The Kapisanan nga mga Brodkaster ng Pilipinas (KBP) Cebu chapter commenced the celebration of Broadcasters Month last Sunday with a parade and on the third week of this month, the print news organizations will also hold the yearly Press Freedom Week Celebration.
In my understanding, the purpose of the celebration is to commemorate the freedom that the media got back following the dark years of martial law so that the present practitioners would take care of the freedom that was once denied.
Maintaining that freedom is very relevant so that the public would be given the information they need to know without restraint.
Organizers should consider the new threats to the freedom of the press which, among many things, include irresponsible reportage, unethical practices done by many practitioners especially those accepting bribes and the social media trolls who feed trash to the public in the social media platform.

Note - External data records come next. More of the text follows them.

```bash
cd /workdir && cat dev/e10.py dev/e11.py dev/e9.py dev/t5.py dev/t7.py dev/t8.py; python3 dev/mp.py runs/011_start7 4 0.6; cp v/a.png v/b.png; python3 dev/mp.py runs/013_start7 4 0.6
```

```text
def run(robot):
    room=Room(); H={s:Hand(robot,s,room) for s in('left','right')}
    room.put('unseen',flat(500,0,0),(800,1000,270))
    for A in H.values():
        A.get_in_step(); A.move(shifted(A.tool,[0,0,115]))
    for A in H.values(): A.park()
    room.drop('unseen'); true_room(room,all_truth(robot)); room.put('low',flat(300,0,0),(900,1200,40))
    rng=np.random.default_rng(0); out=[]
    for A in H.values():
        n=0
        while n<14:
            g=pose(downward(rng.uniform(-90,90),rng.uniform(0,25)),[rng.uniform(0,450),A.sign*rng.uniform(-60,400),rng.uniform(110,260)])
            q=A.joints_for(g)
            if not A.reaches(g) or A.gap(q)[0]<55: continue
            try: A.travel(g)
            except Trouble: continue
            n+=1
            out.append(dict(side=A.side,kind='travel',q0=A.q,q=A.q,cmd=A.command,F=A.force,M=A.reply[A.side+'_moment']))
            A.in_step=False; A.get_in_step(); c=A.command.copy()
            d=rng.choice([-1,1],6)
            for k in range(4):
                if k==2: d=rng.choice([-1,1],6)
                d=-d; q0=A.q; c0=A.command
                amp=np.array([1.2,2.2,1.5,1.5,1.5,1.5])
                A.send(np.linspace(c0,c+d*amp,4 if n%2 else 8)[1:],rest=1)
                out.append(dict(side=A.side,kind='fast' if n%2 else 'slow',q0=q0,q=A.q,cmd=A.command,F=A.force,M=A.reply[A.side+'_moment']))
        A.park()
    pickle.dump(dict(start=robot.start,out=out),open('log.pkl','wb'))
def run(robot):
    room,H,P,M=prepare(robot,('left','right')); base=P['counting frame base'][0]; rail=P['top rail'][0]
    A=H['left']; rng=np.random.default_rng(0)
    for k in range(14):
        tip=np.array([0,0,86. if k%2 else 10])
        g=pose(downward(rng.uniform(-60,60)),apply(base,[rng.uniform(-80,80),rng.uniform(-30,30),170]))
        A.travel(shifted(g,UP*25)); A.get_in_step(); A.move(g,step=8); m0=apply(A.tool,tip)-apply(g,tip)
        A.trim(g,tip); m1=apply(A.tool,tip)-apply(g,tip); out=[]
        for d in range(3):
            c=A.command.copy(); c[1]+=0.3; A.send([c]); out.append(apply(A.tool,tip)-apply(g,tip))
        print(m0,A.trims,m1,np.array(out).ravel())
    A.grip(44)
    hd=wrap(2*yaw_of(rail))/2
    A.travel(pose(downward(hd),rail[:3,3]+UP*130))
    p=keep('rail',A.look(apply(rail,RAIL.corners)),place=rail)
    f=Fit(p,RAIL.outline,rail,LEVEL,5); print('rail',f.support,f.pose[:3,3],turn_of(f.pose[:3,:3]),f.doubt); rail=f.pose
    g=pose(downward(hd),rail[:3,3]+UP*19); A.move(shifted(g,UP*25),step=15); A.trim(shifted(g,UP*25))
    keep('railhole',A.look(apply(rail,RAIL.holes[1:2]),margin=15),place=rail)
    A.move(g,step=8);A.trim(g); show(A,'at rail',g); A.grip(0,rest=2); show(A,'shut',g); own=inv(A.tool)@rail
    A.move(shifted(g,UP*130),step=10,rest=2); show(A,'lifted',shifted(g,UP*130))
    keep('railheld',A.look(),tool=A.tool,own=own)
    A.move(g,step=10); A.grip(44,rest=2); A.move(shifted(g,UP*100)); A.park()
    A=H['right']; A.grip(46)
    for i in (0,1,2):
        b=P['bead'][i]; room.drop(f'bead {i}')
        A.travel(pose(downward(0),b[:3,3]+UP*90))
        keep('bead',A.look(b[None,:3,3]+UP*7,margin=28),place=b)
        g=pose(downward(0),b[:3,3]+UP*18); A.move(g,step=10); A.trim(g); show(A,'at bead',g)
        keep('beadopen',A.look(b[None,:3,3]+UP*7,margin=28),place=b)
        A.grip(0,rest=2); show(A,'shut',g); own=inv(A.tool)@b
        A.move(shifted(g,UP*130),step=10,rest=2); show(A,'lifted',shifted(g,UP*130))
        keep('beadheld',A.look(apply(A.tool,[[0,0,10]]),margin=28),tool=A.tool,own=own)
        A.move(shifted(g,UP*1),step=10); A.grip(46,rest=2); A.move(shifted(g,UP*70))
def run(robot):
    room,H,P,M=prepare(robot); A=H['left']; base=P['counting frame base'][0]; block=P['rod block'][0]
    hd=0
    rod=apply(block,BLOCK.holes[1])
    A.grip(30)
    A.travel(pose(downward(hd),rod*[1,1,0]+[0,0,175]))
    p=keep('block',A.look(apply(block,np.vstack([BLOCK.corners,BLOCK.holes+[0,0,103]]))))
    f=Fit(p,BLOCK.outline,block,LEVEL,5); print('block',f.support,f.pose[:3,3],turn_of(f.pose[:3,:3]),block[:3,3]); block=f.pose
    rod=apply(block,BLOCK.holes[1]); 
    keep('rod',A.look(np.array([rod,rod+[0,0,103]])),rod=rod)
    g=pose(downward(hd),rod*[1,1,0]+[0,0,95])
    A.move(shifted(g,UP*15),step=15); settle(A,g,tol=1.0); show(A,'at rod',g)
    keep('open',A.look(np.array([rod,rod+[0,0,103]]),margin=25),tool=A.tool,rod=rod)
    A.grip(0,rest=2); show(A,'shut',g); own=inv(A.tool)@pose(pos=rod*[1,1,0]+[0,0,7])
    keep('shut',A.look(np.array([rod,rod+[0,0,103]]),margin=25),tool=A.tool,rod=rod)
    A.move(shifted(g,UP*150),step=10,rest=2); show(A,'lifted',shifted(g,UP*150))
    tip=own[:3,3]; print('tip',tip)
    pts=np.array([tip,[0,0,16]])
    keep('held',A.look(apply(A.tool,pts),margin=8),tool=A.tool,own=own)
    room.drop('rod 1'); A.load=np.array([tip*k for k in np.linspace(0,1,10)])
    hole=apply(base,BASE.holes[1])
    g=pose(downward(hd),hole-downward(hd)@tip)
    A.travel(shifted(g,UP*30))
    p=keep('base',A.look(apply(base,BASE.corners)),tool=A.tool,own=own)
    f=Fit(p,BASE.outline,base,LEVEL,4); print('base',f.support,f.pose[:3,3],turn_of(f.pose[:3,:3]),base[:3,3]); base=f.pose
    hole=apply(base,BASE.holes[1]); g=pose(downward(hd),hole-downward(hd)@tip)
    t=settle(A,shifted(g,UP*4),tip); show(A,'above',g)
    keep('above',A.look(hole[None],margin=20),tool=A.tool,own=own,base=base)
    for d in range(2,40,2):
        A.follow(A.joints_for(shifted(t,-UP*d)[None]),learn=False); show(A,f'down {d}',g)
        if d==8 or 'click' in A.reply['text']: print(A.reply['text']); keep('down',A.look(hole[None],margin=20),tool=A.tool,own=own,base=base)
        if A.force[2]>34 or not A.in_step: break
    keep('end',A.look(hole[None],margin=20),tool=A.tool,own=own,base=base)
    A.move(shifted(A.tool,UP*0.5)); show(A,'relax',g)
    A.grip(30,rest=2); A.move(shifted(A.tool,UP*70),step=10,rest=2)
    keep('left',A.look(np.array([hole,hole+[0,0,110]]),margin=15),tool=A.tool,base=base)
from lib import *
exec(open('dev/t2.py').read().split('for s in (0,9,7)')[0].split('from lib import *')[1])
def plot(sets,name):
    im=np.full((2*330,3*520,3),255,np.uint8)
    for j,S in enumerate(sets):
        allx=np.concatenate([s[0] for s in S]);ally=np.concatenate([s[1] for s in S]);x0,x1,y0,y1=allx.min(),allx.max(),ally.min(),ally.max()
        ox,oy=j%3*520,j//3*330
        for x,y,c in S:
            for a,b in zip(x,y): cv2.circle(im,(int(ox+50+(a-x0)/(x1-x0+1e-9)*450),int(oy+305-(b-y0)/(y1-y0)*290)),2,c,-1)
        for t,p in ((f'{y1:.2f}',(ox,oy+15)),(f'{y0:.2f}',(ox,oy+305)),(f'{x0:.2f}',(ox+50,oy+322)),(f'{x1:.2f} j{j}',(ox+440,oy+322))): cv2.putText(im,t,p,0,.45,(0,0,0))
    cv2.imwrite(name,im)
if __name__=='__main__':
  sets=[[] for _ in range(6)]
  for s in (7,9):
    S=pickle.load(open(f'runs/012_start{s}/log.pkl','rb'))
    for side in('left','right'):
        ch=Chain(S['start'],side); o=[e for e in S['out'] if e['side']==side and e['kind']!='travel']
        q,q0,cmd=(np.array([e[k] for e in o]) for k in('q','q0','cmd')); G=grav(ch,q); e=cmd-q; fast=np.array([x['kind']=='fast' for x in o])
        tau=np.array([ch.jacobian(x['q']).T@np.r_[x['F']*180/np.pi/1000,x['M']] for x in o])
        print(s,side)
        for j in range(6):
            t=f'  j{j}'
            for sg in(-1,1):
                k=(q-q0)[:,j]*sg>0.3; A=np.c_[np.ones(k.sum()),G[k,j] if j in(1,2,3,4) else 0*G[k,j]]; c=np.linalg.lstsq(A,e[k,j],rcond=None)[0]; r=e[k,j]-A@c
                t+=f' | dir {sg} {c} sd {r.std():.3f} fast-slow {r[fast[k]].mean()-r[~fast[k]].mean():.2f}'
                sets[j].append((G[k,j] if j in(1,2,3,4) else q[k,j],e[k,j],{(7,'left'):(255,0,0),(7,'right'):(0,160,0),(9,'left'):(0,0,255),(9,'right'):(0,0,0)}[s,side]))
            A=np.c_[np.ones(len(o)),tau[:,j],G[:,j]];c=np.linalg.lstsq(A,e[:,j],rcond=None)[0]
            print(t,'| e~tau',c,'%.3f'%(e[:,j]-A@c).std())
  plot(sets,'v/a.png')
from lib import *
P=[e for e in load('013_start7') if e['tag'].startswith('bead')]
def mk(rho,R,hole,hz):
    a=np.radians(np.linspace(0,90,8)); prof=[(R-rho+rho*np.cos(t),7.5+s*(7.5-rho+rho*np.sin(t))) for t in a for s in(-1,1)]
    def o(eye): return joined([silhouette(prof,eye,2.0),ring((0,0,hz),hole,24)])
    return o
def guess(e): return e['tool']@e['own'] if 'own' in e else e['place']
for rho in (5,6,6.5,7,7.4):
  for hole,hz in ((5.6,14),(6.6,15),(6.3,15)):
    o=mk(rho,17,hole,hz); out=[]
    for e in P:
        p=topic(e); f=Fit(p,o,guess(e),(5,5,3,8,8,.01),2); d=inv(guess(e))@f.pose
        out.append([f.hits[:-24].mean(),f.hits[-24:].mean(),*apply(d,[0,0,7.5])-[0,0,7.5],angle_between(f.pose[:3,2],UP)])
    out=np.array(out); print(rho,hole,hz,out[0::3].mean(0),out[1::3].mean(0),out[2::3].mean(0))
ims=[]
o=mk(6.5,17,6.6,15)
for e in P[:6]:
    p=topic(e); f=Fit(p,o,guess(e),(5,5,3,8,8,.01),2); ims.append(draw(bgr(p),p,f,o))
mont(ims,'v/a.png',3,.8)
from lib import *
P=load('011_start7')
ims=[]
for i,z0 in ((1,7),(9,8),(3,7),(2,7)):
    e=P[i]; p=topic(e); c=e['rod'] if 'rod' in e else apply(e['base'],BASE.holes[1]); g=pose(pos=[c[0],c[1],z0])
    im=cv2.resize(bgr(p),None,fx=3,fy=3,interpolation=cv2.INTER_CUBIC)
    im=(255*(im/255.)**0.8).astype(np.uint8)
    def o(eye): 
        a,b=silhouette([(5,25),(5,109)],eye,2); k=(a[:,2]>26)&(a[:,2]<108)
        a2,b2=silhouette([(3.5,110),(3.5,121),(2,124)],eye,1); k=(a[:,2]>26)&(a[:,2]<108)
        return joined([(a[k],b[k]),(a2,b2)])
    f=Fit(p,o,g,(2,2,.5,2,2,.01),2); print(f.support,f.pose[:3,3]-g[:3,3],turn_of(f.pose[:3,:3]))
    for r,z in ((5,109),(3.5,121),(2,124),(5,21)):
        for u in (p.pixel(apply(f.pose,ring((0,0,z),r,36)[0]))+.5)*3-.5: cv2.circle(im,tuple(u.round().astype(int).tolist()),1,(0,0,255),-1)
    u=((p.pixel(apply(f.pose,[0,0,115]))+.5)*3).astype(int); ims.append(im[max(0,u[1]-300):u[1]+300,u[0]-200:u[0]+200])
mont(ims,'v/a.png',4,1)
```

Fighting to be free and sustaining the freedom are two operative concepts that are related but distinct from each other.
The former is already being enjoyed and was already granted to us by the brave men and women who risked their lives being incarcerated to report the truth while the latter is a continuing task that each one of us in the media would work hard to retain, not for our own benefit but for the sake of the public.
Like power, freedom requires the practice of responsibility because one could easily lose that freedom when not using it with utmost caution and restraint and without consideration of how those who came before them shed blood and tears just to gain what we enjoy.
It is not remote that we will lose the freedom that we are celebrating every month of September with parades, corporate-sponsored parties and the less-attended seminars and fora if the present batch of media practitioners would not carry their task with utmost responsibility.
There lies in the drawer of my office table nine envelopes containing cash and gift certificates turned over by interns doing journalistic exposure in the five local dailies.
There could have been more than 20 of them if those were not donated earlier to charitable institutions.
It is sad to hear from my students that they have been told by regular members of the media that it is all right to accept the envelopes, as everyone is doing it anyway.
This twisted belief by some media practitioners is endangering the freedom that we enjoy today.
The envelopes were proudly given by media handlers or PR men to media covering press conferences, as if believing that they were extending some financial help to the lowly paid media men in Cebu.
By standards, what the Cebu media are receiving in salary is not low. Many are just enjoying a lifestyle beyond their means.
Gone are the days when the public would totally rely on what they read on the media for information that they need for the day.
The environment has totally changed and gone are the days that the public will swallow the information from the media because of its counterpart, the social media.
Consuming the media has ceased to be just getting information from their favorite broadcast stations and newspapers of choice because in the new media, information would find you in the social media platform that you engaged into regardless of whether it is authentic or just trash.
Legitimate media practitioners should contemplate if they continue to accept chunks of financial dole outs from patrons or choose to remain responsible in carrying out their duties.
This in turn would let them enjoy the essence of press freedom which is more important than money as well as respect from the public and self satisfaction for doing the job right.
Let us not wait when press freedom will lose it essence just like when salt loses its flavor.